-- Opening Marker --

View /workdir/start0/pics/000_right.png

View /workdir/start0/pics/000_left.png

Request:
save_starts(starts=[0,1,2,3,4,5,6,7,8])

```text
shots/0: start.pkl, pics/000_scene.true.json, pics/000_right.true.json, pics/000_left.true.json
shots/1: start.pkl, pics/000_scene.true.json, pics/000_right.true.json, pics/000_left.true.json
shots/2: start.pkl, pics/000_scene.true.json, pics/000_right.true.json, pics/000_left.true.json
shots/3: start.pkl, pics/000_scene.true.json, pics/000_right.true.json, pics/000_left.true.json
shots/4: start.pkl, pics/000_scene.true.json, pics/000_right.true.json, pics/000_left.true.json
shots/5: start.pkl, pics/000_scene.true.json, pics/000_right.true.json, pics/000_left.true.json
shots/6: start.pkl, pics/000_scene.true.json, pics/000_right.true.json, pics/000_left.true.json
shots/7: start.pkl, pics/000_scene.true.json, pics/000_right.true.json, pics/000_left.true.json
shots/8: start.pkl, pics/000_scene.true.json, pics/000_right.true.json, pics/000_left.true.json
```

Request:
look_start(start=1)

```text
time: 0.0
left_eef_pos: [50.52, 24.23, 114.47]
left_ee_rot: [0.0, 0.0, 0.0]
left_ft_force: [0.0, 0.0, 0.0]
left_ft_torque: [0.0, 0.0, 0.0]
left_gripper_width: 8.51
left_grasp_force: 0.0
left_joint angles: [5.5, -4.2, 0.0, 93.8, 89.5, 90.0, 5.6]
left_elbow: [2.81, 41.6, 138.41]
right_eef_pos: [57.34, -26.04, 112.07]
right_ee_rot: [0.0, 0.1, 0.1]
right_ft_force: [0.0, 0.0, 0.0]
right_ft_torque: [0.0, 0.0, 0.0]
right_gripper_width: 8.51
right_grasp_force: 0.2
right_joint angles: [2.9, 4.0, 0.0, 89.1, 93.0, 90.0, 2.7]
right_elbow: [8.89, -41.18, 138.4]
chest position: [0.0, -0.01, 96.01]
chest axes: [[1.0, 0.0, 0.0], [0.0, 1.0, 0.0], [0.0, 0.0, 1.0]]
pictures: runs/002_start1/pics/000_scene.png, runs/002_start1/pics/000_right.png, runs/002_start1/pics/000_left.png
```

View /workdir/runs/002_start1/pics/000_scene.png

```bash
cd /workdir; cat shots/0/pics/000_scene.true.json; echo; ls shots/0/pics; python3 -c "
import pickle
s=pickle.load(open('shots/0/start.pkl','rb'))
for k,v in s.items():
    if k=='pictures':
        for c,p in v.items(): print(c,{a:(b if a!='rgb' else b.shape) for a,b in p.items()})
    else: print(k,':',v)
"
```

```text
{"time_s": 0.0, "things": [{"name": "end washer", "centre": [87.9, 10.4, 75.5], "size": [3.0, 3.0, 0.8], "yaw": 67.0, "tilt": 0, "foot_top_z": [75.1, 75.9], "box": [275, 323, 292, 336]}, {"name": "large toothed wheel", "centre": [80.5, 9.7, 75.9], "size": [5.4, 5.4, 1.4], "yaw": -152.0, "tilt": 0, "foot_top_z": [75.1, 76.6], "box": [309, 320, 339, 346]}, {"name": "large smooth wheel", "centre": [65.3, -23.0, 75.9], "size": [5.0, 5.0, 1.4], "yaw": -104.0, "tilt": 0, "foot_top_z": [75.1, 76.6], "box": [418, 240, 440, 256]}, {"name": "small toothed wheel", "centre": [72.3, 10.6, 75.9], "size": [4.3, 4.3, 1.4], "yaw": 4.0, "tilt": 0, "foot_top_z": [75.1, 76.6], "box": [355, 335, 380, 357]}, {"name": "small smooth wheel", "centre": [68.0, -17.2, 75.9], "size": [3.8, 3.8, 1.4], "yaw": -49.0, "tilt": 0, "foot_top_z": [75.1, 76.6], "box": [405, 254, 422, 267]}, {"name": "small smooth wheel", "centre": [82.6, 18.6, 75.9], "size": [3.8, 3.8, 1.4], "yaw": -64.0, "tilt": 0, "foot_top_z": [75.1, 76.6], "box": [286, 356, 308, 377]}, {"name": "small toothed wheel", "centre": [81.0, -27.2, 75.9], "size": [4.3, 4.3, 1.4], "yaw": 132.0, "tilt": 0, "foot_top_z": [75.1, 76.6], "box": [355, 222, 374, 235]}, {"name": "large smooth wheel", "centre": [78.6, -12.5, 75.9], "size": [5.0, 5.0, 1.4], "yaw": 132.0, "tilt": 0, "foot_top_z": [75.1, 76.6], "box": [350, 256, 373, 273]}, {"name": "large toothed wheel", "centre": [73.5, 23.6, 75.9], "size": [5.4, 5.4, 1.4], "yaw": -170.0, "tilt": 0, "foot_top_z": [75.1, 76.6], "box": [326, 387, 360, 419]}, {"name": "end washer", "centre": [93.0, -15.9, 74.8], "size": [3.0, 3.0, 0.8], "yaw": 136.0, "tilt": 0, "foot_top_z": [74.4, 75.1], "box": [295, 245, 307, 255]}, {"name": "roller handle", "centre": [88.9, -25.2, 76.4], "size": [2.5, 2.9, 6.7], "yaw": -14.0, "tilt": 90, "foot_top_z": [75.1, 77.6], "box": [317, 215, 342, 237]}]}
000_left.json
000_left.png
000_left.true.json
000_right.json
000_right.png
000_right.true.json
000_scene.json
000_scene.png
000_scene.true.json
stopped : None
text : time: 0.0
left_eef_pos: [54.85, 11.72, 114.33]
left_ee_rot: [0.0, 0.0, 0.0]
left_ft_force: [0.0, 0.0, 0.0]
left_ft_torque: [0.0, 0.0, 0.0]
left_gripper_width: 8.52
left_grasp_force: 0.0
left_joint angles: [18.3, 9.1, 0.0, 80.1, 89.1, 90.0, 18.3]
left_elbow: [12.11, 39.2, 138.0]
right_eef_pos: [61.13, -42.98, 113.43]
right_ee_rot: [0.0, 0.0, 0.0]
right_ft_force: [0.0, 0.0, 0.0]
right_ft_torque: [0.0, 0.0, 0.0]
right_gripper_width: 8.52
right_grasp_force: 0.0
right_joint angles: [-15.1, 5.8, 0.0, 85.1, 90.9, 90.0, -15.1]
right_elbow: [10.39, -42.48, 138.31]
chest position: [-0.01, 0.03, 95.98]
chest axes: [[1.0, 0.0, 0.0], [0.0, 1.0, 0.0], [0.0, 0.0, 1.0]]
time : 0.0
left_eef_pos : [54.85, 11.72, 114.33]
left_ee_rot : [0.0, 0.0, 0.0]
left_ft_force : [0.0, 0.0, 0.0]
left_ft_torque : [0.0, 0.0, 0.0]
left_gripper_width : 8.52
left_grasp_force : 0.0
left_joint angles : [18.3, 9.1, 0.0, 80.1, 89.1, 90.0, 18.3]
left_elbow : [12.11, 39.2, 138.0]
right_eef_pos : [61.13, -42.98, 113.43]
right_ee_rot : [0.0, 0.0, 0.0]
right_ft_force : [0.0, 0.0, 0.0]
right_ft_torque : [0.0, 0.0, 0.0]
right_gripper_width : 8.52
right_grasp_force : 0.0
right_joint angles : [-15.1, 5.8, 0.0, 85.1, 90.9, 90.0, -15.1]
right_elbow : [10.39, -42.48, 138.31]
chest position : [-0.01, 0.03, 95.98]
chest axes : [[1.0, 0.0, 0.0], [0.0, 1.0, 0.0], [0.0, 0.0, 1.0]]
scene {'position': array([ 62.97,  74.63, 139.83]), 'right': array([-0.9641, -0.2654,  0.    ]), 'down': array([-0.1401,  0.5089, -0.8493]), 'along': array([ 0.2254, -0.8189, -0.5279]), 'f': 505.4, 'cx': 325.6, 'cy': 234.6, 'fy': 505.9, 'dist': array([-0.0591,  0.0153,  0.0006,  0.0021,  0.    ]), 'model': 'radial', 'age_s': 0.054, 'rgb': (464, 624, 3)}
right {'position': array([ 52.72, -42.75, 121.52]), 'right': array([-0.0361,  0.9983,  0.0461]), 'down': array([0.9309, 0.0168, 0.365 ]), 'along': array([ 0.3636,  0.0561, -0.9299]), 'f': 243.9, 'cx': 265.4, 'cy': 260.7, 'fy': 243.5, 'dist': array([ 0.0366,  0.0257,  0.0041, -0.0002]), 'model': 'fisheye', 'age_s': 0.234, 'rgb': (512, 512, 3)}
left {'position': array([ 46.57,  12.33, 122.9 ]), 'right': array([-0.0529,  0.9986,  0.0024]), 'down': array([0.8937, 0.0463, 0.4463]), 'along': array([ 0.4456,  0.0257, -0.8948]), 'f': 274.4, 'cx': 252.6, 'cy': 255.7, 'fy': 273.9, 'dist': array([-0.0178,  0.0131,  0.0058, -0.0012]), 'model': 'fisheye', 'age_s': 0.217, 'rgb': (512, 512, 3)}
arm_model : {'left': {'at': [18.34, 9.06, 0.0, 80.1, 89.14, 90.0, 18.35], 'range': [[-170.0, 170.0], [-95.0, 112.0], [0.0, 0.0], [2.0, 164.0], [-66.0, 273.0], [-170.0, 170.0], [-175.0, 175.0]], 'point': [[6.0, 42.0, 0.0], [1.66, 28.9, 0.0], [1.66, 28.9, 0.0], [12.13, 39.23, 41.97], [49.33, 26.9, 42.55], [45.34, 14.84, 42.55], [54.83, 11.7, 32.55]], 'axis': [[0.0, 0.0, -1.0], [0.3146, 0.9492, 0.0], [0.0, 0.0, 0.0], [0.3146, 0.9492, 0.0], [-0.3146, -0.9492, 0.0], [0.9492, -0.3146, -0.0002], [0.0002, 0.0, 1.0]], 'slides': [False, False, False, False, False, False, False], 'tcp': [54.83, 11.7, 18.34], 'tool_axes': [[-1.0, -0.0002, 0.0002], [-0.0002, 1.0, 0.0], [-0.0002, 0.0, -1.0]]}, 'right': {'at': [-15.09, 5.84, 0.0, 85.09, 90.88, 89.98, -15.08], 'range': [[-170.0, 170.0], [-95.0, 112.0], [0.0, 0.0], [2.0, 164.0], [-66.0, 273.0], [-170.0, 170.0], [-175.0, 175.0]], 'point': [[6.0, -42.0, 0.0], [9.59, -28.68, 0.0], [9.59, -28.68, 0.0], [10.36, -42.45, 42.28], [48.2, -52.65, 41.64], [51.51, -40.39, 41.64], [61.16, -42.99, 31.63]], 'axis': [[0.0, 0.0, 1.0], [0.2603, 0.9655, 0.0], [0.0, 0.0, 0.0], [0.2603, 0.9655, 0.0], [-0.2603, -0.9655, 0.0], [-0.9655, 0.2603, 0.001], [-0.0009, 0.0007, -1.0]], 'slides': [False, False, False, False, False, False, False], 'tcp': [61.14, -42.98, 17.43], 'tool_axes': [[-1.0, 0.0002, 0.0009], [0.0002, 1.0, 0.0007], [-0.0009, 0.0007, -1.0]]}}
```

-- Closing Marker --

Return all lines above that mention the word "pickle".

import pickle
s=pickle.load(open('shots/0/start.pkl','rb'))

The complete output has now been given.